Psoriasis is a chronic skin problem that commonly appears as a white, red or silvery patch of skin. The skin normally flakes off every four weeks to be replaced by new skin cells as they grow on the outer layer of the skin. In psoriasis, however, the process of skin cell growth is more rapid and the outer layer of the skin sheds off more frequently resulting in the appearance of thick patches of skin called plaques. The plaques are greater in number along the elbows, hands, feet, lower back and the scalp. For most people suffering from psoriasis, the appearance is embarrassing. If you are suffering from psoriasis, finding the right management of your condition is essential and knowledge about the course of the disease will help you understand your condition better.
Psoriasis and its causes
Psoriasis affects both adults and children, but the condition commonly appears usually at the age of 35 with both men and women equally affected by it. It can appear in most parts of the body and small patches are more common than the bigger ones. In certain cases, these patches can produce discomforts by causing soreness and itchiness on the affected areas. The symptoms of every person afflicted with psoriasis usually vary. Some manifest mild symptoms while others can be severe. If your condition is causing significant difference on the quality of life you live, it is best to see your doctor.
Contrary to what people commonly believe, psoriasis is not a contagious disease. It is caused by an autoimmune deficiency where the body's immune system overreacts resulting in the production of the flaky patches and inflammation on the skin. The immune cells attack the healthy skin cells which alter its normal physiologic function of replacing the skin cells every three to seven days instead of the normal rate of three to four months. Climate change, the presence of infection, medications, dry skin conditions and stress are contributory factor to psoriasis. A physical assessment will help your dermatologist diagnose psoriasis, but it is often confirmed by medical tests. Genetics is another potential cause for psoriasis, but its role remains unclear, however.
The symptoms of psoriasis
The appearance of the skin patches and plaques can lower the self esteem of a person having them.
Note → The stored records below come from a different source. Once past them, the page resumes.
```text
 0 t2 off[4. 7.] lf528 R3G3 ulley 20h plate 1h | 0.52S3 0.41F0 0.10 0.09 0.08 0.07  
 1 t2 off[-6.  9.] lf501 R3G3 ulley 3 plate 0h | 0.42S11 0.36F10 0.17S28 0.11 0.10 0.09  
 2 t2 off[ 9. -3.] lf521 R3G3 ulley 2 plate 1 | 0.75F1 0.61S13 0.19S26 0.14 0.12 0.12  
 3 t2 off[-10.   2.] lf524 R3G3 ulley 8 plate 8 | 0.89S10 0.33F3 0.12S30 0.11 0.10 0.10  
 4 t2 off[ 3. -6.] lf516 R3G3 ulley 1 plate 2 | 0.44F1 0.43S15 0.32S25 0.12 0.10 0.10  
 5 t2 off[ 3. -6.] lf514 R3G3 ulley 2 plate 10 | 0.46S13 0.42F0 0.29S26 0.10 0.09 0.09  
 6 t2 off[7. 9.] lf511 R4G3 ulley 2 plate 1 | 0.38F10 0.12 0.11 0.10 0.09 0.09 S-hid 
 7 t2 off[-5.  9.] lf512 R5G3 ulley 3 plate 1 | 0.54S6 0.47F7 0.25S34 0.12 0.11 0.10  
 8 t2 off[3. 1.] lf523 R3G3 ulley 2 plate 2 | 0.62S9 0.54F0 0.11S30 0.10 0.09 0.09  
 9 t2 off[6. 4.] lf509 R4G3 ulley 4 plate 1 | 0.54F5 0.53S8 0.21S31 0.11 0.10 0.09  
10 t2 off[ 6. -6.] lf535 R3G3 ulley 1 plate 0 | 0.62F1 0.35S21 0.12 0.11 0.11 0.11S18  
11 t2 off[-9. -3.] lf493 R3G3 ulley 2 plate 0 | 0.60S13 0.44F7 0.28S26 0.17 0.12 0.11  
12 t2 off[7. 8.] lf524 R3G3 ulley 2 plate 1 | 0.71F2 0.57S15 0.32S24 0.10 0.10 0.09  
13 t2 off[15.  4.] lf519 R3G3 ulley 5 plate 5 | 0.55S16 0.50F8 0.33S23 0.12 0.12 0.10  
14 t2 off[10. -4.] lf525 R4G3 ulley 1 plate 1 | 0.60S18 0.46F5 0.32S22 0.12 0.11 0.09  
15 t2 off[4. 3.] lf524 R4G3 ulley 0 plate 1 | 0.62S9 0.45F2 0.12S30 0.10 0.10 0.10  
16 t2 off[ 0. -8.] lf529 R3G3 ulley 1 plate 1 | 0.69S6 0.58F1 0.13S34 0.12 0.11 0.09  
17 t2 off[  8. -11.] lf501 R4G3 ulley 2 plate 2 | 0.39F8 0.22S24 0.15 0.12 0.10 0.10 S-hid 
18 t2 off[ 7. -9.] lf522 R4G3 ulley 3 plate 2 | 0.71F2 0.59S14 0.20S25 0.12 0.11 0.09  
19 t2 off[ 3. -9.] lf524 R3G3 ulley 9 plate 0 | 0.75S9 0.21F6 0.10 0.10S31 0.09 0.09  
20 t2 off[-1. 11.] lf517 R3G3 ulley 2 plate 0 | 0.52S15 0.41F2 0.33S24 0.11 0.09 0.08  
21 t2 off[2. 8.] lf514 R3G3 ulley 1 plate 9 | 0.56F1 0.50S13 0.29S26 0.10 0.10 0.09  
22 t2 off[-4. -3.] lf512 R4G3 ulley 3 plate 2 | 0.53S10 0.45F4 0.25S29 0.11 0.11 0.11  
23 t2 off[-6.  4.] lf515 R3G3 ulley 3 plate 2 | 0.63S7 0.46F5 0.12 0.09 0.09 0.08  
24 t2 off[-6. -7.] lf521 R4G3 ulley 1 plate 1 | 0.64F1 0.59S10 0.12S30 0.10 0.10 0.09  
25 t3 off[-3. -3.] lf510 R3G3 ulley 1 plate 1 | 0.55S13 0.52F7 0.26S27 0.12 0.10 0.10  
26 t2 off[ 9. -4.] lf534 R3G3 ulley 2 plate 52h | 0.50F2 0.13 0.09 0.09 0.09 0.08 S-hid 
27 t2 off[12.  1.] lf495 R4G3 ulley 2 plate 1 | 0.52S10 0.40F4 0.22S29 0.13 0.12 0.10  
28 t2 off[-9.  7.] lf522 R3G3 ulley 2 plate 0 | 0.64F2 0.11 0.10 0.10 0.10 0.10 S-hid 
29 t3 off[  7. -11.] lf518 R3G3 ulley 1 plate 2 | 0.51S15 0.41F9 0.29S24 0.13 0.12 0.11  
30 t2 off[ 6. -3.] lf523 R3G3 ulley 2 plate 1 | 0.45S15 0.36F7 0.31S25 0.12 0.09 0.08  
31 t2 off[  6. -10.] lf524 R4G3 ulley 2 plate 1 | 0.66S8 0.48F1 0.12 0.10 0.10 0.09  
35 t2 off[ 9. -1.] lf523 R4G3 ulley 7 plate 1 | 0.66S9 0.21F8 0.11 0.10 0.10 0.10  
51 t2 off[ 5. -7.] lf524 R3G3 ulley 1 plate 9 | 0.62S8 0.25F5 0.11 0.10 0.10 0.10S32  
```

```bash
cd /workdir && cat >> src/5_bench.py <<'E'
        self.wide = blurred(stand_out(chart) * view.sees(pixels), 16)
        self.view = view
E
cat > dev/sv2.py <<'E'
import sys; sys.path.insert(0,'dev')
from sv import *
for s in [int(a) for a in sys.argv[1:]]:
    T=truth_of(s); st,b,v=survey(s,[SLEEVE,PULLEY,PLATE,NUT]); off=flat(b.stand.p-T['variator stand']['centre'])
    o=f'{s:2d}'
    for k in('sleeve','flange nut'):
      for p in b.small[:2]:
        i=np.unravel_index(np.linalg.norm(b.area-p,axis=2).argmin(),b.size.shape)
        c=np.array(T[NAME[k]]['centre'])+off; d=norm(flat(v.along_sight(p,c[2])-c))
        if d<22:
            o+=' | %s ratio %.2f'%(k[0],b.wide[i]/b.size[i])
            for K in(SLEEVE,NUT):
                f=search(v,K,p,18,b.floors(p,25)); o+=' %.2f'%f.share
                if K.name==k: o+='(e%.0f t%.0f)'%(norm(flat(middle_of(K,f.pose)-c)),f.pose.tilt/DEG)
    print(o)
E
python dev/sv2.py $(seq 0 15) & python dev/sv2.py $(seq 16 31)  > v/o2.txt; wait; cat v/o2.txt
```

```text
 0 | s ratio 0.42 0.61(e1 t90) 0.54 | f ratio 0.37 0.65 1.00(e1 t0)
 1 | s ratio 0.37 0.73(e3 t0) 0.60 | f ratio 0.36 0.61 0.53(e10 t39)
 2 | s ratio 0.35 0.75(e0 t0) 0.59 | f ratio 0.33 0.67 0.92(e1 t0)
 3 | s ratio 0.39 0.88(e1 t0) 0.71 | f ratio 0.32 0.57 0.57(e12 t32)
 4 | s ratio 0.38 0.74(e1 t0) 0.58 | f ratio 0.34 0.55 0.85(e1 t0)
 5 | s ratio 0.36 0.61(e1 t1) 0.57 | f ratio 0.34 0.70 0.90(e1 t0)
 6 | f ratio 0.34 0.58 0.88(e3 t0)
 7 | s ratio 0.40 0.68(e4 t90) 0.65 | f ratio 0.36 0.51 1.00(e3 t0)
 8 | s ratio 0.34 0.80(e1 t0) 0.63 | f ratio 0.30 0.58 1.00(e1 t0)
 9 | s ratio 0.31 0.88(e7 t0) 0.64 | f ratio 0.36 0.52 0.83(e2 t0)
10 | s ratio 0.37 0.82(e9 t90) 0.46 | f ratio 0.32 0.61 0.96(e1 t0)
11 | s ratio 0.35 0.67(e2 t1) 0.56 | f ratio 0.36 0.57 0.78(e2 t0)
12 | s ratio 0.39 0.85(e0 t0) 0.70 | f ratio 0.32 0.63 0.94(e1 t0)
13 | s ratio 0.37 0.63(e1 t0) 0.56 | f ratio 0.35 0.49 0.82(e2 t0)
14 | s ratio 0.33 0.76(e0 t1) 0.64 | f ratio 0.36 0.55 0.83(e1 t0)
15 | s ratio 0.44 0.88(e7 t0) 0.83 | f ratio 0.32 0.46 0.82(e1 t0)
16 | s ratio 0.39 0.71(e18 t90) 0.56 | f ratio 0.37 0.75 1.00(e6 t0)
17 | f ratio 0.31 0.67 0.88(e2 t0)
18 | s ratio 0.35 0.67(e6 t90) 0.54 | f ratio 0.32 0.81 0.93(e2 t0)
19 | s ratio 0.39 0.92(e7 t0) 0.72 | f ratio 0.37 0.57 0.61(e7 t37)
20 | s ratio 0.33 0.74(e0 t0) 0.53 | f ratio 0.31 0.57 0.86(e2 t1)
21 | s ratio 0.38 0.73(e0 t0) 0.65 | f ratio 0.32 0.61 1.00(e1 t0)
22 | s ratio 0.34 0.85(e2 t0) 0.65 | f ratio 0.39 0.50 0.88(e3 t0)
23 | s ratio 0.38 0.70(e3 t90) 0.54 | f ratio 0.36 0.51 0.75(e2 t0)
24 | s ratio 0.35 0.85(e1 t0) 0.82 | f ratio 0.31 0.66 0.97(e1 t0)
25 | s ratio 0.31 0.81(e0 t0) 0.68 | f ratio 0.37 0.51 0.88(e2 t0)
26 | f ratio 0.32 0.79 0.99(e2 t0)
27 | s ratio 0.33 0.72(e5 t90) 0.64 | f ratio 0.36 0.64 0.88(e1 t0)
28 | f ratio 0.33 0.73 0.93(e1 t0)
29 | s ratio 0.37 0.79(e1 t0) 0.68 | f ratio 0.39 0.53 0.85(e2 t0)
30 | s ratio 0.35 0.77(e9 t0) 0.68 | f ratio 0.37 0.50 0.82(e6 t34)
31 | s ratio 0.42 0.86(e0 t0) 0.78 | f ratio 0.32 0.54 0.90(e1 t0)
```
Children, especially teenagers tend to avoid swimming in public and tend to socialize less. The symptoms usually appear differently in each person depending on the severity of the disease. Mild symptoms produce rashes while moderate to severe conditions manifest inflame, red areas and raised skin with a scaling appearance. It is often accompanied by itchiness and tenderness.
Others usually suffer tenderness of the joints when the symptoms appear on the elbows. In some cases it may appear throughout the back. Psoriatic arthritis tends to develop as well, which targets the joints in the body. In certain cases, it may also cause the toenails and fingernails separate from the nail bed and cause death of the tissues under the nails. Mild psoriasis may go away on its own without treatment with the risk of remission with chances of flare ups and recurrence later on.
How to manage psoriasis
Psoriasis management usually begins with self care which is effective in mild symptoms of psoriasis. There are various forms of treatments available for psoriasis, but a combination of treatment is often required in treating severe symptoms.
- Proper skin care regimen
Topical creams, lotions and baths can help keep the skin moist. Avoiding the exposure to the UV rays will also reduce the outbreaks of the skin plaques. When using skin products, it is essential to follow its application as directed. Look for ingredients or chemicals that may be contraindicated by your condition. Aloe vera can provide soothing comfort from your skin condition.
- Topical corticosteroids
Topical treatments are good options for relieving the discomforts caused by psoriasis. Topical corticosteroids in the form of creams and ointments can help soothe the itchy and inflamed skin patches. Alternatively, vitamin D treatment is also effective.
This is a form of treatment that uses ultraviolet light. The skin is exposed to the UV light in order to help facilitate the healing process of the skin patches and lessen the discomforts it brings.
- Systemic treatment
Systemic treatment includes the administration of injected medicine and oral medications in preventing the spread of the symptoms throughout the body.
Things to avoid
There are certain conditions that can aggravate the symptoms of psoriasis. It is important to avoid them in order to not to make treatment difficult for your condition.
1. Avoid stress and anxiety. They increase the flares of the symptoms, making the symptoms difficult to treat.
2. Avoid injuries to the skin such as wounding while trimming the nails. The plaques may spread to the wound area causing infection and difficult treatment process.
3. Make sure to avoid contracting a strep throat as they can trigger the symptoms of psoriasis to occur.
4. Avoid medications like NSAIDS and beta blockers as they can make the psoriasis symptoms worse.
5. Short periods of sun exposure may burn the affected skin and it can also cause the symptoms of psoriasis appear.
6. Avoid smoking and alcohol intake as they increases the risks of symptoms flare ups.
Must-have medical screenings for psoriasis
Psoriasis is a known risk factor for the development of other medical conditions like stroke, diabetes and heart disease. Getting medical screenings and check-up will give you the opportunity to prevent these conditions from occurring. Psoriatic arthritis screening, blood pressure monitoring, cholesterol test, and body mass index are important tests that you should take to keep a good watch on your health.